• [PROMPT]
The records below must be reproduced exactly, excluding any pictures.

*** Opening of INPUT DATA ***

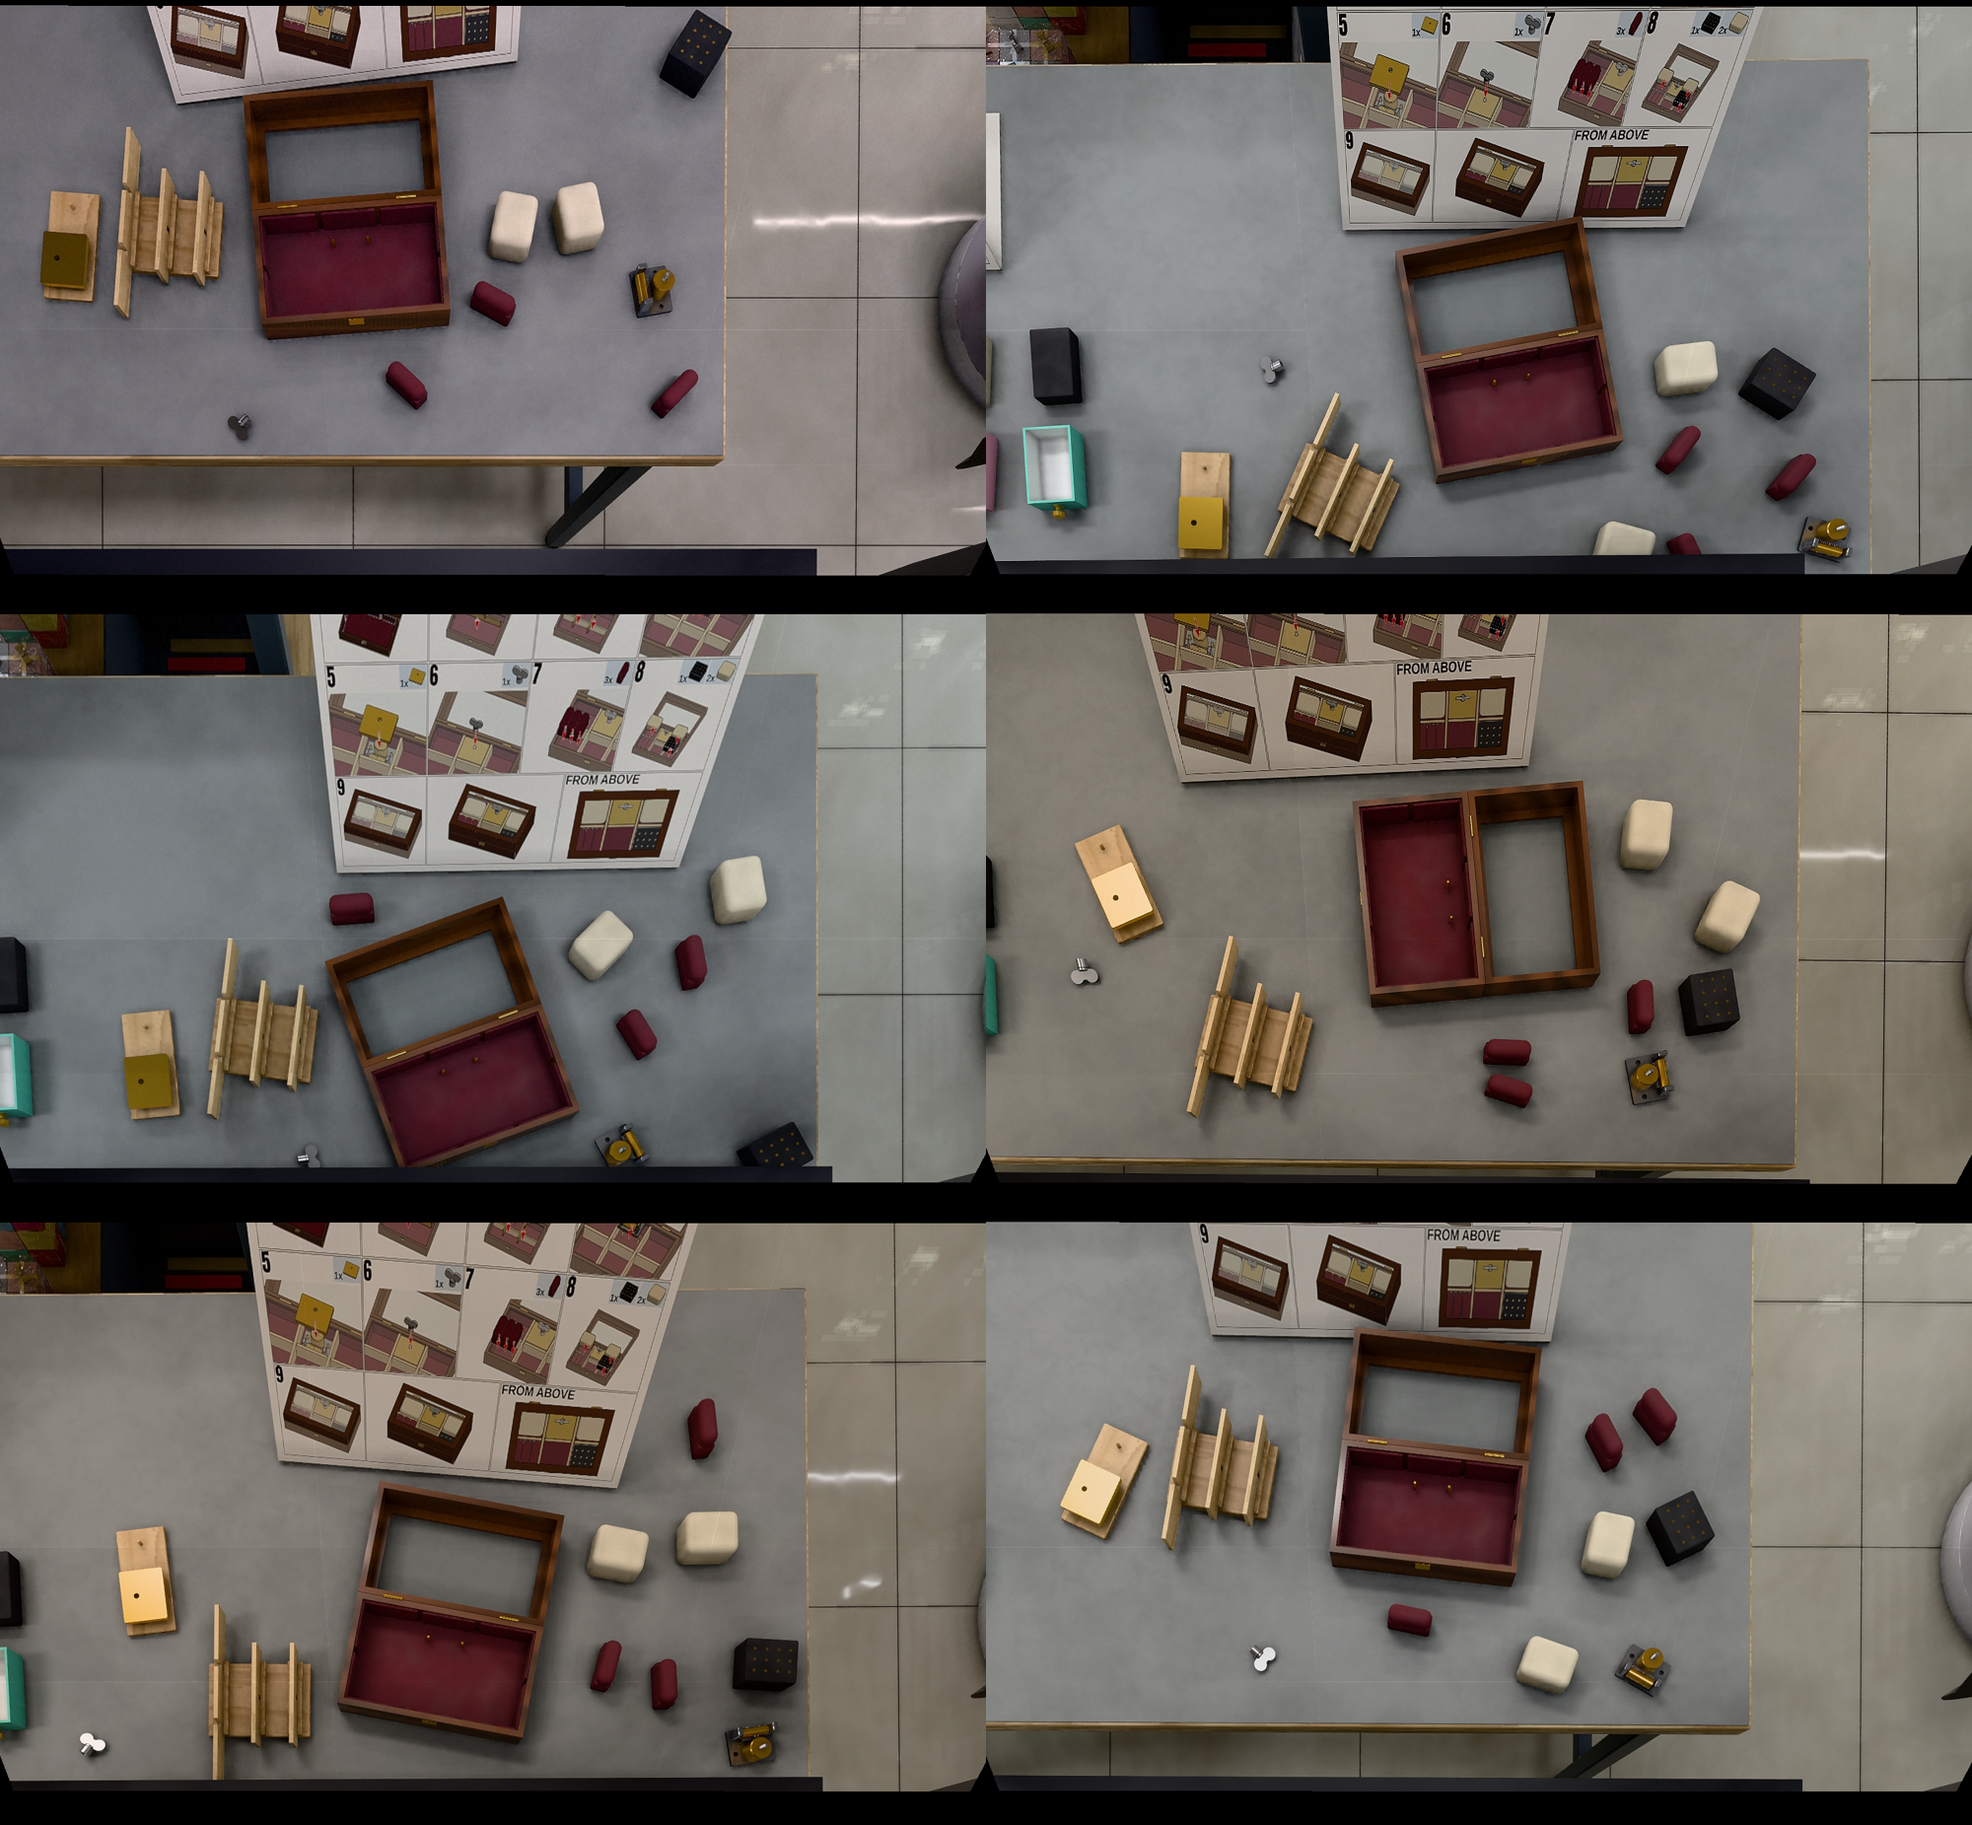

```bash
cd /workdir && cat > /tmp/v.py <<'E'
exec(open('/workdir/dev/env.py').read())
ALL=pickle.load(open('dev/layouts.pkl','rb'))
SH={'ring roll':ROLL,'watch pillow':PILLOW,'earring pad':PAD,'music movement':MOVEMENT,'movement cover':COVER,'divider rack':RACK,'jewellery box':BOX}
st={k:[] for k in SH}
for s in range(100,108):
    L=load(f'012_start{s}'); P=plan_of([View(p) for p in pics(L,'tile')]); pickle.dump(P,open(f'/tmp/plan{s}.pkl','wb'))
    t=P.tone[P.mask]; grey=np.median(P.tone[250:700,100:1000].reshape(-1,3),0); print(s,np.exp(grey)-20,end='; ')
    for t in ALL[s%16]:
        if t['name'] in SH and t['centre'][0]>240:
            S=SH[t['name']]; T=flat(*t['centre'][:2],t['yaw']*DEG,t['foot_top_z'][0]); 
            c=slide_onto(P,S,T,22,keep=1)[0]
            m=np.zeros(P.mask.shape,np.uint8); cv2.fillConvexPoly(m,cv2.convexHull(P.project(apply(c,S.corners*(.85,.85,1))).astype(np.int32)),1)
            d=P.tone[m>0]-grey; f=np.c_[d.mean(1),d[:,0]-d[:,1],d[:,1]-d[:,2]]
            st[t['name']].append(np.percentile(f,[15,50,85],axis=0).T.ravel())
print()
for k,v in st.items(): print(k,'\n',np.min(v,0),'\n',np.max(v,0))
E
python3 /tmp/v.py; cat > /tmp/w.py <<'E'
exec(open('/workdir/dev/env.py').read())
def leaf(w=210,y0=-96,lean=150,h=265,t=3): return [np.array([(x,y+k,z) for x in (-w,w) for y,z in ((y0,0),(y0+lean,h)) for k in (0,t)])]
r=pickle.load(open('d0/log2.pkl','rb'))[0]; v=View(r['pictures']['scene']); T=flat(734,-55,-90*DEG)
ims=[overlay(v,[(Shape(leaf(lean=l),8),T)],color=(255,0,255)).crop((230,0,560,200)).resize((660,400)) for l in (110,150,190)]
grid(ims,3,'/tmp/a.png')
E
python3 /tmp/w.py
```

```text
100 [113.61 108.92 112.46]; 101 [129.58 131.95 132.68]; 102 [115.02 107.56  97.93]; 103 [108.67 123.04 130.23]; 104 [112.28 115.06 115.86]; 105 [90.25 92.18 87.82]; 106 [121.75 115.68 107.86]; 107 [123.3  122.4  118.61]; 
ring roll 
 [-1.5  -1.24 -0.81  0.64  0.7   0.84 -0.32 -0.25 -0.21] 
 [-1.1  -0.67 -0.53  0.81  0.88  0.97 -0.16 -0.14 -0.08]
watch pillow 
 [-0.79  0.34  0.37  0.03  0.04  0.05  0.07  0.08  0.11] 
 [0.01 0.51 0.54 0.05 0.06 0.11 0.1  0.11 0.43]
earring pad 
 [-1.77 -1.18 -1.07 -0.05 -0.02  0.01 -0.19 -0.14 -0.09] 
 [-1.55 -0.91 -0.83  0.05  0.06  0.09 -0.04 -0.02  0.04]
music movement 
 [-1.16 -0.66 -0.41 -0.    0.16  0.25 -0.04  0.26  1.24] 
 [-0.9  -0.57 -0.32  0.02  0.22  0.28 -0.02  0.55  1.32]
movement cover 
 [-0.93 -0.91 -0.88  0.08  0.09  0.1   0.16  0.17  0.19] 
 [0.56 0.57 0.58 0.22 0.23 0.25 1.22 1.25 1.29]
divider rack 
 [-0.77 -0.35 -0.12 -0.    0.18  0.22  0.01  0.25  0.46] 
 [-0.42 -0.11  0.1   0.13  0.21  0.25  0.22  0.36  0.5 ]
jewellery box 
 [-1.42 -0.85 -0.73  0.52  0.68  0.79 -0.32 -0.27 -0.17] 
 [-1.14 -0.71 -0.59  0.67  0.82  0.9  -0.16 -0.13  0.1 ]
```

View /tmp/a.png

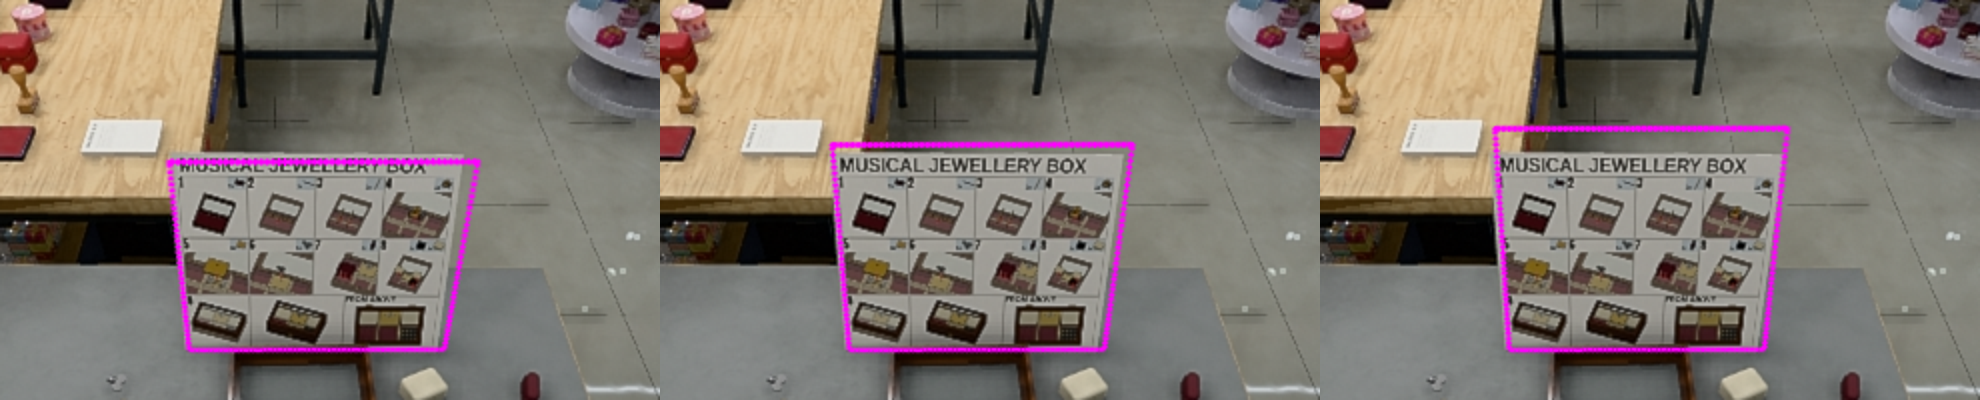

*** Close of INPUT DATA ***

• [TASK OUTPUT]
```bash
cd /workdir && cat > /tmp/v.py <<'E'
exec(open('/workdir/dev/env.py').read())
ALL=pickle.load(open('dev/layouts.pkl','rb'))
SH={'ring roll':ROLL,'watch pillow':PILLOW,'earring pad':PAD,'music movement':MOVEMENT,'movement cover':COVER,'divider rack':RACK,'jewellery box':BOX}
st={k:[] for k in SH}
for s in range(100,108):
    L=load(f'012_start{s}'); P=plan_of([View(p) for p in pics(L,'tile')]); pickle.dump(P,open(f'/tmp/plan{s}.pkl','wb'))
    t=P.tone[P.mask]; grey=np.median(P.tone[250:700,100:1000].reshape(-1,3),0); print(s,np.exp(grey)-20,end='; ')
    for t in ALL[s%16]:
        if t['name'] in SH and t['centre'][0]>240:
            S=SH[t['name']]; T=flat(*t['centre'][:2],t['yaw']*DEG,t['foot_top_z'][0]); 
            c=slide_onto(P,S,T,22,keep=1)[0]
            m=np.zeros(P.mask.shape,np.uint8); cv2.fillConvexPoly(m,cv2.convexHull(P.project(apply(c,S.corners*(.85,.85,1))).astype(np.int32)),1)
            d=P.tone[m>0]-grey; f=np.c_[d.mean(1),d[:,0]-d[:,1],d[:,1]-d[:,2]]
            st[t['name']].append(np.percentile(f,[15,50,85],axis=0).T.ravel())
print()
for k,v in st.items(): print(k,'\n',np.min(v,0),'\n',np.max(v,0))
E
python3 /tmp/v.py; cat > /tmp/w.py <<'E'
exec(open('/workdir/dev/env.py').read())
def leaf(w=210,y0=-96,lean=150,h=265,t=3): return [np.array([(x,y+k,z) for x in (-w,w) for y,z in ((y0,0),(y0+lean,h)) for k in (0,t)])]
r=pickle.load(open('d0/log2.pkl','rb'))[0]; v=View(r['pictures']['scene']); T=flat(734,-55,-90*DEG)
ims=[overlay(v,[(Shape(leaf(lean=l),8),T)],color=(255,0,255)).crop((230,0,560,200)).resize((660,400)) for l in (110,150,190)]
grid(ims,3,'/tmp/a.png')
E
python3 /tmp/w.py
```

```text
100 [113.61 108.92 112.46]; 101 [129.58 131.95 132.68]; 102 [115.02 107.56  97.93]; 103 [108.67 123.04 130.23]; 104 [112.28 115.06 115.86]; 105 [90.25 92.18 87.82]; 106 [121.75 115.68 107.86]; 107 [123.3  122.4  118.61]; 
ring roll 
 [-1.5  -1.24 -0.81  0.64  0.7   0.84 -0.32 -0.25 -0.21] 
 [-1.1  -0.67 -0.53  0.81  0.88  0.97 -0.16 -0.14 -0.08]
watch pillow 
 [-0.79  0.34  0.37  0.03  0.04  0.05  0.07  0.08  0.11] 
 [0.01 0.51 0.54 0.05 0.06 0.11 0.1  0.11 0.43]
earring pad 
 [-1.77 -1.18 -1.07 -0.05 -0.02  0.01 -0.19 -0.14 -0.09] 
 [-1.55 -0.91 -0.83  0.05  0.06  0.09 -0.04 -0.02  0.04]
music movement 
 [-1.16 -0.66 -0.41 -0.    0.16  0.25 -0.04  0.26  1.24] 
 [-0.9  -0.57 -0.32  0.02  0.22  0.28 -0.02  0.55  1.32]
movement cover 
 [-0.93 -0.91 -0.88  0.08  0.09  0.1   0.16  0.17  0.19] 
 [0.56 0.57 0.58 0.22 0.23 0.25 1.22 1.25 1.29]
divider rack 
 [-0.77 -0.35 -0.12 -0.    0.18  0.22  0.01  0.25  0.46] 
 [-0.42 -0.11  0.1   0.13  0.21  0.25  0.22  0.36  0.5 ]
jewellery box 
 [-1.42 -0.85 -0.73  0.52  0.68  0.79 -0.32 -0.27 -0.17] 
 [-1.14 -0.71 -0.59  0.67  0.82  0.9  -0.16 -0.13  0.1 ]
```

View /tmp/a.png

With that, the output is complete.